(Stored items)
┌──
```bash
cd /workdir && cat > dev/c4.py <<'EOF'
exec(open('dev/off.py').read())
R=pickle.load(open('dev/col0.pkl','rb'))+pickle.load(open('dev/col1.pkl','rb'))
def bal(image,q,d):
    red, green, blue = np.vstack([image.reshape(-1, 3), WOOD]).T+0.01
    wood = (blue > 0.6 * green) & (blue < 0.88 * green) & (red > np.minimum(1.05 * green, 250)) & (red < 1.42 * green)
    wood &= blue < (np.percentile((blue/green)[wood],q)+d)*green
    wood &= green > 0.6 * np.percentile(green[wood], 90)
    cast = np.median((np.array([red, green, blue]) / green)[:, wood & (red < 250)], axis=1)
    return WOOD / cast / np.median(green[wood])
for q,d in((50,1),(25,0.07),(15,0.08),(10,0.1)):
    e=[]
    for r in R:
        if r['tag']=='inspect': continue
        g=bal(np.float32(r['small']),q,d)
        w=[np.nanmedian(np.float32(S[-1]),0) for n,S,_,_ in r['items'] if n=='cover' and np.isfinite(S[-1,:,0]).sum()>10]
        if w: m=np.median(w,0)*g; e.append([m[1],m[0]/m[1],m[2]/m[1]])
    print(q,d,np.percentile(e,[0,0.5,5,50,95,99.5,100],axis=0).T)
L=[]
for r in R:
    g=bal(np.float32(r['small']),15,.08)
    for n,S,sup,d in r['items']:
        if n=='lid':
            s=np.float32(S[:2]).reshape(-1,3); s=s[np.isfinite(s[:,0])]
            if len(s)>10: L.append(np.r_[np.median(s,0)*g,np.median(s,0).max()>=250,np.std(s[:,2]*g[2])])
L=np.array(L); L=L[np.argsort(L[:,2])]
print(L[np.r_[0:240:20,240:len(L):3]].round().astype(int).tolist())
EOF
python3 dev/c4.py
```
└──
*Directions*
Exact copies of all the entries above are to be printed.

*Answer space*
```bash
cd /workdir && cat > dev/c4.py <<'EOF'
exec(open('dev/off.py').read())
R=pickle.load(open('dev/col0.pkl','rb'))+pickle.load(open('dev/col1.pkl','rb'))
def bal(image,q,d):
    red, green, blue = np.vstack([image.reshape(-1, 3), WOOD]).T+0.01
    wood = (blue > 0.6 * green) & (blue < 0.88 * green) & (red > np.minimum(1.05 * green, 250)) & (red < 1.42 * green)
    wood &= blue < (np.percentile((blue/green)[wood],q)+d)*green
    wood &= green > 0.6 * np.percentile(green[wood], 90)
    cast = np.median((np.array([red, green, blue]) / green)[:, wood & (red < 250)], axis=1)
    return WOOD / cast / np.median(green[wood])
for q,d in((50,1),(25,0.07),(15,0.08),(10,0.1)):
    e=[]
    for r in R:
        if r['tag']=='inspect': continue
        g=bal(np.float32(r['small']),q,d)
        w=[np.nanmedian(np.float32(S[-1]),0) for n,S,_,_ in r['items'] if n=='cover' and np.isfinite(S[-1,:,0]).sum()>10]
        if w: m=np.median(w,0)*g; e.append([m[1],m[0]/m[1],m[2]/m[1]])
    print(q,d,np.percentile(e,[0,0.5,5,50,95,99.5,100],axis=0).T)
L=[]
for r in R:
    g=bal(np.float32(r['small']),15,.08)
    for n,S,sup,d in r['items']:
        if n=='lid':
            s=np.float32(S[:2]).reshape(-1,3); s=s[np.isfinite(s[:,0])]
            if len(s)>10: L.append(np.r_[np.median(s,0)*g,np.median(s,0).max()>=250,np.std(s[:,2]*g[2])])
L=np.array(L); L=L[np.argsort(L[:,2])]
print(L[np.r_[0:240:20,240:len(L):3]].round().astype(int).tolist())
EOF
python3 dev/c4.py
```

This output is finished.